Taliya Minullina named “three horses” that can take PPP projects to a “smooth road”. Firstly, through the mechanism of public debt repayment. Secondly, through the rating of the Agency of Strategic Initiatives that integrates these projects. Thirdly, through a private initiative. She says that projects in health care are promoted better because money is paid back through the fund of Compulsory Medical Insurance.

How PPP project in Chelny was implemented

Despite budget risks, Tatarstan has quite a big number of implemented PPP projects, but each of them has individual terms of how investors get investments back, Tatarstan Sport Minister Vladimir Leonov continued. As a successful example, he talked about the scheme of a PPP project on the construction of a fitness centre in Naberezhnye Chelny.

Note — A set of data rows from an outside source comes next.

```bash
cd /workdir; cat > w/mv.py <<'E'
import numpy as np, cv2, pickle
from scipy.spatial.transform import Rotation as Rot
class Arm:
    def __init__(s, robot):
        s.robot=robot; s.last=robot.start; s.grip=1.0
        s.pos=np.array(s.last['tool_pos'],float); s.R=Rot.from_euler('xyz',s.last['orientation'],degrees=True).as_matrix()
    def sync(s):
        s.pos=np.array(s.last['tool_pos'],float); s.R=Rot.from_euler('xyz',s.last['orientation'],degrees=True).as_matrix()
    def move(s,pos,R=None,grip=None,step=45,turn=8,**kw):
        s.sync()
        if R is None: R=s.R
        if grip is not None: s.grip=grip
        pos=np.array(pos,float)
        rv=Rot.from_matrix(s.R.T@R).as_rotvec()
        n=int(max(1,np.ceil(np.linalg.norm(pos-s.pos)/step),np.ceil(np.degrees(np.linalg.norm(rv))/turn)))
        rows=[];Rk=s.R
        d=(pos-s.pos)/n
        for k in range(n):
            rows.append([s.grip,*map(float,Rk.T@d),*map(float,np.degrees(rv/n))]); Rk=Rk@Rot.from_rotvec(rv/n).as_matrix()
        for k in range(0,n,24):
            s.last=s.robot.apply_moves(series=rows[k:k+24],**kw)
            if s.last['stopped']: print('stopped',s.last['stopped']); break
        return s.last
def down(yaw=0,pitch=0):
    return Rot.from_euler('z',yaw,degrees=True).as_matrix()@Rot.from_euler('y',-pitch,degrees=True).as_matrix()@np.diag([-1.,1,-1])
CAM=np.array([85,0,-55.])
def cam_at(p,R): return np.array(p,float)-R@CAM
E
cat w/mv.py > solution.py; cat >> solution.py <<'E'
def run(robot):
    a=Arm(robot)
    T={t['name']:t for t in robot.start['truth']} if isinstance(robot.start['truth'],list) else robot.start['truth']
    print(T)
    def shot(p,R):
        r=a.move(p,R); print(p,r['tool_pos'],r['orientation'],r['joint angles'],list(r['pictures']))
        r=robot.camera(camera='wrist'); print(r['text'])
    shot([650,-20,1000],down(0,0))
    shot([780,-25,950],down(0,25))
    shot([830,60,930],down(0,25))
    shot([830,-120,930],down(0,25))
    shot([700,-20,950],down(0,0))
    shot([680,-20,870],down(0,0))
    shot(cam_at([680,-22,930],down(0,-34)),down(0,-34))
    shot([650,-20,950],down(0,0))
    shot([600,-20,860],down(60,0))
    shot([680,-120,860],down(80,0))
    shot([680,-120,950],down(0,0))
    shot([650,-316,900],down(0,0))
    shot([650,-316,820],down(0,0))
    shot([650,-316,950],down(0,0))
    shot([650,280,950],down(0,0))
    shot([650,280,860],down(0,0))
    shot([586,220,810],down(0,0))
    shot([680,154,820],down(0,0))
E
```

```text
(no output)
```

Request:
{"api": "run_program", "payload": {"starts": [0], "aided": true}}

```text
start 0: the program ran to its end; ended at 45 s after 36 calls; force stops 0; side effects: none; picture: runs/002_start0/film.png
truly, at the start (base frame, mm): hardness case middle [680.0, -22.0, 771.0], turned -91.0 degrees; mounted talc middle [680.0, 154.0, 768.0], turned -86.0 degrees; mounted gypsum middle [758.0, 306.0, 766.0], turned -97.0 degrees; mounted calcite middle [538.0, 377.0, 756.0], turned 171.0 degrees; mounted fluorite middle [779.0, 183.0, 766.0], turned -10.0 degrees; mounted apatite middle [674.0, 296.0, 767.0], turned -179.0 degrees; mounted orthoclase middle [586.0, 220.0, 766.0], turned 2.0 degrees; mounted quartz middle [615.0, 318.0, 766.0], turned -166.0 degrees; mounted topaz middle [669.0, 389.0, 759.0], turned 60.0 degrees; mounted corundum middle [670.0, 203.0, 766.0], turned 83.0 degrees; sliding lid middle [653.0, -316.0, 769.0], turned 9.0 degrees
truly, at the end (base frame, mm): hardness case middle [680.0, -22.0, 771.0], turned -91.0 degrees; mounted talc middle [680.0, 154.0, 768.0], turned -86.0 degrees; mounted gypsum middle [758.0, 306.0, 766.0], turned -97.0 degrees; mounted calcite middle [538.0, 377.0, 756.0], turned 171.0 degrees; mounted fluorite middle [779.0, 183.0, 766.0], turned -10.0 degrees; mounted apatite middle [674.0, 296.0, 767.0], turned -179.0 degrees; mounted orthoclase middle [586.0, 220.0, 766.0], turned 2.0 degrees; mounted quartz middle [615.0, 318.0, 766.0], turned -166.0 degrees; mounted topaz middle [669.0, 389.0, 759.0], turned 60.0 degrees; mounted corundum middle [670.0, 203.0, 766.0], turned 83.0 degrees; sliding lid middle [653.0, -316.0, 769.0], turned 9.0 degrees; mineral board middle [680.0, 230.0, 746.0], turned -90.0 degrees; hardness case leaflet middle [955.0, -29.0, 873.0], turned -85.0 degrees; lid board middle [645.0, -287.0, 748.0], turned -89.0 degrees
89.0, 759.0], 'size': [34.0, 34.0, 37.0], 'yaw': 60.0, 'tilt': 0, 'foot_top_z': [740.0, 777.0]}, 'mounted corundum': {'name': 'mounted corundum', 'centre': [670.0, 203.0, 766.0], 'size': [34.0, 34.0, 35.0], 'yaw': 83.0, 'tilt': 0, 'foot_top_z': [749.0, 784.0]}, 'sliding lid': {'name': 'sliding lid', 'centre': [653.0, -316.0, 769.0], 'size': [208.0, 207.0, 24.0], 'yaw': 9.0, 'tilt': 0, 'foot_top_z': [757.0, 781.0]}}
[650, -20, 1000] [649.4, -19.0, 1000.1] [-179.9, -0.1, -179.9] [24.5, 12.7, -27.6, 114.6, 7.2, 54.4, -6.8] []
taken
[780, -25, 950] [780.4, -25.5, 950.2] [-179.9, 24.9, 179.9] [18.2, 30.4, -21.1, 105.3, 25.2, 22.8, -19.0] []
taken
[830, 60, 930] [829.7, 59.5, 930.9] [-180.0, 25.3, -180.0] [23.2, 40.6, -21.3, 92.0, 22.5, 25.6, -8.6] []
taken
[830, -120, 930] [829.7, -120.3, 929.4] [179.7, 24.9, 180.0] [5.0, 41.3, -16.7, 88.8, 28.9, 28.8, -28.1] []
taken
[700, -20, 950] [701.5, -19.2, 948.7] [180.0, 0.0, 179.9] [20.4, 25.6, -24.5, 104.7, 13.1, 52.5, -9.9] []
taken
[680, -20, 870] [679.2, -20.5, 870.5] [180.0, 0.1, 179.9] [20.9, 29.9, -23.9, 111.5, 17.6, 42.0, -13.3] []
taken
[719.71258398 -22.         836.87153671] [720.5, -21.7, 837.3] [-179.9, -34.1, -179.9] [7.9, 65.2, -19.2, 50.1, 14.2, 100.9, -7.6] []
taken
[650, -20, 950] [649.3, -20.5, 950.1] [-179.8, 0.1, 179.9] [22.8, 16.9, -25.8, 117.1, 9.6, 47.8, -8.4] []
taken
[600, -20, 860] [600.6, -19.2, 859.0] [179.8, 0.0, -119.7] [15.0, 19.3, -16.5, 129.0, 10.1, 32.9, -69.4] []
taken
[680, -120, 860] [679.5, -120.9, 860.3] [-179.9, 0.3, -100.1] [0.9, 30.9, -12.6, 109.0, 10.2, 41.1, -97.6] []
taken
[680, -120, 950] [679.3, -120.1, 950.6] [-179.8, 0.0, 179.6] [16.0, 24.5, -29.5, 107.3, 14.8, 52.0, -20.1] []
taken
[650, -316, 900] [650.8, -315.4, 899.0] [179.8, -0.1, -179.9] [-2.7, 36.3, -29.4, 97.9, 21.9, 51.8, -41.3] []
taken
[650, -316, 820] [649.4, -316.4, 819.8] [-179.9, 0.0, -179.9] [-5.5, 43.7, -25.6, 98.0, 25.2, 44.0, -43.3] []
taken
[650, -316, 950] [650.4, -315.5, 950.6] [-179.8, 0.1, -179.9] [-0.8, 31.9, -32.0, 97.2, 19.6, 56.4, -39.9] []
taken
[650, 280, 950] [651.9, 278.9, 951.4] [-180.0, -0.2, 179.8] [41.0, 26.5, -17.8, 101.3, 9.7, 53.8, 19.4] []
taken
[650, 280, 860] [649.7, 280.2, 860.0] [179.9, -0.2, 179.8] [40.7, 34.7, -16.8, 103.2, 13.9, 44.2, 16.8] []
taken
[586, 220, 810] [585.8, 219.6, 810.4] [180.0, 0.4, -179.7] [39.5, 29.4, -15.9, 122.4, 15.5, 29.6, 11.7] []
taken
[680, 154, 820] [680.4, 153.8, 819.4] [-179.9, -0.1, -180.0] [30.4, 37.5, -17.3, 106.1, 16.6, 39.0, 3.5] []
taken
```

“We made up a scheme. It had a lot of nuances and complications,” he said.

The total value of the project was 400 million rubles. Chelny’s authorities allocated 50 million rubles from the budget, but the federal co-financing was 58%. Instead, the municipal authorities got the opportunity of offering services to residents of this city in this complex for 4 million rubles a year. In conclusion, Vladimir Leonov said that there was no rule for Tatarstan to participate in PPP projects because always there are negotiations.

Nowadays, the federal system in Tatarstan has the biggest amount of preferential agreements in housing utilities — 155 agreements, another 12 — in health care, 5 — in energy services, 3 — in culture and leisure, one agreement was signed within municipal and private partnership, precisely in the venue in Naberezhnye Chelny. So Russia’s first agreement of this kind according to Federal Law No. 224-FL was signed in 2018 to create a sports venue.